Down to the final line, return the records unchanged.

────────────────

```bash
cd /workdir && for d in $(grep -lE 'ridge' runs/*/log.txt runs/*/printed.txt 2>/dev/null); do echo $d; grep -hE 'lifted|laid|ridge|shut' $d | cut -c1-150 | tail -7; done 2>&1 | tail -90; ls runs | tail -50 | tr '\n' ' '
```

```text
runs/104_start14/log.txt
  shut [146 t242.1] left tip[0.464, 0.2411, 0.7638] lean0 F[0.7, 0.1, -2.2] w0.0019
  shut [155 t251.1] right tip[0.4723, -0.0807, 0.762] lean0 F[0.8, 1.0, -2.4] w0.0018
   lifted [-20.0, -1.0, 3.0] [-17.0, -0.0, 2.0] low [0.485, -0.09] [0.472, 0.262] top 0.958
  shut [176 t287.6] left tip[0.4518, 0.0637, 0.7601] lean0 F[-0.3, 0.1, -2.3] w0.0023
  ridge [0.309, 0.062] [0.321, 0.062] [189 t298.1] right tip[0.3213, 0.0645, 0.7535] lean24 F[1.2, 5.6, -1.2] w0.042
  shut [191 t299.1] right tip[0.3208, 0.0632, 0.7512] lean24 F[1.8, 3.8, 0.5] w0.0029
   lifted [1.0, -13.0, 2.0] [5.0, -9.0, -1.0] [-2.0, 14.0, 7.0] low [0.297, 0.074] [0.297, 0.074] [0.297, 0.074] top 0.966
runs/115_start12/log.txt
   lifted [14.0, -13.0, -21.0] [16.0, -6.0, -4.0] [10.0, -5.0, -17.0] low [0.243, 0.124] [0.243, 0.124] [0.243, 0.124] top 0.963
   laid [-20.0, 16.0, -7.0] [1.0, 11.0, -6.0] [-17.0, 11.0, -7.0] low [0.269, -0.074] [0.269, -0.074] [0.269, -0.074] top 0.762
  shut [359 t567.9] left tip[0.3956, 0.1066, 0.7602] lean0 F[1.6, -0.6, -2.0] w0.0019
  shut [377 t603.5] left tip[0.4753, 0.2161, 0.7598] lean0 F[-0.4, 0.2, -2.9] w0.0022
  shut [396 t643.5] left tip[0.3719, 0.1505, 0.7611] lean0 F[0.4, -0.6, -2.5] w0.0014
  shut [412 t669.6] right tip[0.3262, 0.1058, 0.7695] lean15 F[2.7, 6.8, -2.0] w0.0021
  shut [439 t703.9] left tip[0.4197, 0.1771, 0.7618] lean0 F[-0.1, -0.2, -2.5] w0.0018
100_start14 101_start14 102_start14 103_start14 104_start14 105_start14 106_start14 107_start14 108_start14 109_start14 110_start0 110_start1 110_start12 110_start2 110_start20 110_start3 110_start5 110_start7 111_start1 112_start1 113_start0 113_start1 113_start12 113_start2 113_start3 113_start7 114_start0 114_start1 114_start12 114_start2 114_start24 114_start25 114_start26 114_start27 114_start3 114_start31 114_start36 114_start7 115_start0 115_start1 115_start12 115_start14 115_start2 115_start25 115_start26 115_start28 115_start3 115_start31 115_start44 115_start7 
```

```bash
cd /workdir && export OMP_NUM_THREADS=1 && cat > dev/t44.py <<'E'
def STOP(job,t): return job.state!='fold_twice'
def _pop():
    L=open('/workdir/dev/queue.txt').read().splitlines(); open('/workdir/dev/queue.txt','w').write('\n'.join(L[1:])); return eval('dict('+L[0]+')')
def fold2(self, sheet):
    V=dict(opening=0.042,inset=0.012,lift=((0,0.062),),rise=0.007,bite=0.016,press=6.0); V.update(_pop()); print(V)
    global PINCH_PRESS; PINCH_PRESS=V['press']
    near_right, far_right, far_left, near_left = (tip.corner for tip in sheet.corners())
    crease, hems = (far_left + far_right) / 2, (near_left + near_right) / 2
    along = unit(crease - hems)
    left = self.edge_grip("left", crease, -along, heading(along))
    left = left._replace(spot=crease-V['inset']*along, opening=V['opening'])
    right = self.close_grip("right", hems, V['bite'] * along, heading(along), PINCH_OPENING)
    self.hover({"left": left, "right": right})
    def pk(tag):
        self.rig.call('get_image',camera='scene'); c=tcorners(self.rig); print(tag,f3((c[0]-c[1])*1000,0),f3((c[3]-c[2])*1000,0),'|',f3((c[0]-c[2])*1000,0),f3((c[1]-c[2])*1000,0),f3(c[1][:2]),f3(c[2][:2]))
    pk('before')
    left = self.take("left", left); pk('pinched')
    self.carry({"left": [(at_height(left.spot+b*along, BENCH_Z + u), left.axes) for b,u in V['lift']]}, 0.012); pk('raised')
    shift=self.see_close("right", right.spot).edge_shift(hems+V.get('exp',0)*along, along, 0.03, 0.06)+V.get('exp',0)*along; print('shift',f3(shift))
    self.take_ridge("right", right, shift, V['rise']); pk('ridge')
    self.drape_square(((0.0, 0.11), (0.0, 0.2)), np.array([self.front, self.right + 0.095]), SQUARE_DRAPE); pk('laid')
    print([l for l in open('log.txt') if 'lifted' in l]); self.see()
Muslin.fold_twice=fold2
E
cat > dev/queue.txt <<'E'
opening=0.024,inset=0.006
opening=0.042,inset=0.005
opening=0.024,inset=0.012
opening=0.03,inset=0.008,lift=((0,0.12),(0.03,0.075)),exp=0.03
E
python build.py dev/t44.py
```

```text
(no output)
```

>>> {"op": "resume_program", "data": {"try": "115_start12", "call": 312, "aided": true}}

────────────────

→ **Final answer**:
```bash
cd /workdir && for d in $(grep -lE 'ridge' runs/*/log.txt runs/*/printed.txt 2>/dev/null); do echo $d; grep -hE 'lifted|laid|ridge|shut' $d | cut -c1-150 | tail -7; done 2>&1 | tail -90; ls runs | tail -50 | tr '\n' ' '
```

```text
runs/104_start14/log.txt
  shut [146 t242.1] left tip[0.464, 0.2411, 0.7638] lean0 F[0.7, 0.1, -2.2] w0.0019
  shut [155 t251.1] right tip[0.4723, -0.0807, 0.762] lean0 F[0.8, 1.0, -2.4] w0.0018
   lifted [-20.0, -1.0, 3.0] [-17.0, -0.0, 2.0] low [0.485, -0.09] [0.472, 0.262] top 0.958
  shut [176 t287.6] left tip[0.4518, 0.0637, 0.7601] lean0 F[-0.3, 0.1, -2.3] w0.0023
  ridge [0.309, 0.062] [0.321, 0.062] [189 t298.1] right tip[0.3213, 0.0645, 0.7535] lean24 F[1.2, 5.6, -1.2] w0.042
  shut [191 t299.1] right tip[0.3208, 0.0632, 0.7512] lean24 F[1.8, 3.8, 0.5] w0.0029
   lifted [1.0, -13.0, 2.0] [5.0, -9.0, -1.0] [-2.0, 14.0, 7.0] low [0.297, 0.074] [0.297, 0.074] [0.297, 0.074] top 0.966
runs/115_start12/log.txt
   lifted [14.0, -13.0, -21.0] [16.0, -6.0, -4.0] [10.0, -5.0, -17.0] low [0.243, 0.124] [0.243, 0.124] [0.243, 0.124] top 0.963
   laid [-20.0, 16.0, -7.0] [1.0, 11.0, -6.0] [-17.0, 11.0, -7.0] low [0.269, -0.074] [0.269, -0.074] [0.269, -0.074] top 0.762
  shut [359 t567.9] left tip[0.3956, 0.1066, 0.7602] lean0 F[1.6, -0.6, -2.0] w0.0019
  shut [377 t603.5] left tip[0.4753, 0.2161, 0.7598] lean0 F[-0.4, 0.2, -2.9] w0.0022
  shut [396 t643.5] left tip[0.3719, 0.1505, 0.7611] lean0 F[0.4, -0.6, -2.5] w0.0014
  shut [412 t669.6] right tip[0.3262, 0.1058, 0.7695] lean15 F[2.7, 6.8, -2.0] w0.0021
  shut [439 t703.9] left tip[0.4197, 0.1771, 0.7618] lean0 F[-0.1, -0.2, -2.5] w0.0018
100_start14 101_start14 102_start14 103_start14 104_start14 105_start14 106_start14 107_start14 108_start14 109_start14 110_start0 110_start1 110_start12 110_start2 110_start20 110_start3 110_start5 110_start7 111_start1 112_start1 113_start0 113_start1 113_start12 113_start2 113_start3 113_start7 114_start0 114_start1 114_start12 114_start2 114_start24 114_start25 114_start26 114_start27 114_start3 114_start31 114_start36 114_start7 115_start0 115_start1 115_start12 115_start14 115_start2 115_start25 115_start26 115_start28 115_start3 115_start31 115_start44 115_start7 
```

```bash
cd /workdir && export OMP_NUM_THREADS=1 && cat > dev/t44.py <<'E'
def STOP(job,t): return job.state!='fold_twice'
def _pop():
    L=open('/workdir/dev/queue.txt').read().splitlines(); open('/workdir/dev/queue.txt','w').write('\n'.join(L[1:])); return eval('dict('+L[0]+')')
def fold2(self, sheet):
    V=dict(opening=0.042,inset=0.012,lift=((0,0.062),),rise=0.007,bite=0.016,press=6.0); V.update(_pop()); print(V)
    global PINCH_PRESS; PINCH_PRESS=V['press']
    near_right, far_right, far_left, near_left = (tip.corner for tip in sheet.corners())
    crease, hems = (far_left + far_right) / 2, (near_left + near_right) / 2
    along = unit(crease - hems)
    left = self.edge_grip("left", crease, -along, heading(along))
    left = left._replace(spot=crease-V['inset']*along, opening=V['opening'])
    right = self.close_grip("right", hems, V['bite'] * along, heading(along), PINCH_OPENING)
    self.hover({"left": left, "right": right})
    def pk(tag):
        self.rig.call('get_image',camera='scene'); c=tcorners(self.rig); print(tag,f3((c[0]-c[1])*1000,0),f3((c[3]-c[2])*1000,0),'|',f3((c[0]-c[2])*1000,0),f3((c[1]-c[2])*1000,0),f3(c[1][:2]),f3(c[2][:2]))
    pk('before')
    left = self.take("left", left); pk('pinched')
    self.carry({"left": [(at_height(left.spot+b*along, BENCH_Z + u), left.axes) for b,u in V['lift']]}, 0.012); pk('raised')
    shift=self.see_close("right", right.spot).edge_shift(hems+V.get('exp',0)*along, along, 0.03, 0.06)+V.get('exp',0)*along; print('shift',f3(shift))
    self.take_ridge("right", right, shift, V['rise']); pk('ridge')
    self.drape_square(((0.0, 0.11), (0.0, 0.2)), np.array([self.front, self.right + 0.095]), SQUARE_DRAPE); pk('laid')
    print([l for l in open('log.txt') if 'lifted' in l]); self.see()
Muslin.fold_twice=fold2
E
cat > dev/queue.txt <<'E'
opening=0.024,inset=0.006
opening=0.042,inset=0.005
opening=0.024,inset=0.012
opening=0.03,inset=0.008,lift=((0,0.12),(0.03,0.075)),exp=0.03
E
python build.py dev/t44.py
```

```text
(no output)
```

>>> {"op": "resume_program", "data": {"try": "115_start12", "call": 312, "aided": true}}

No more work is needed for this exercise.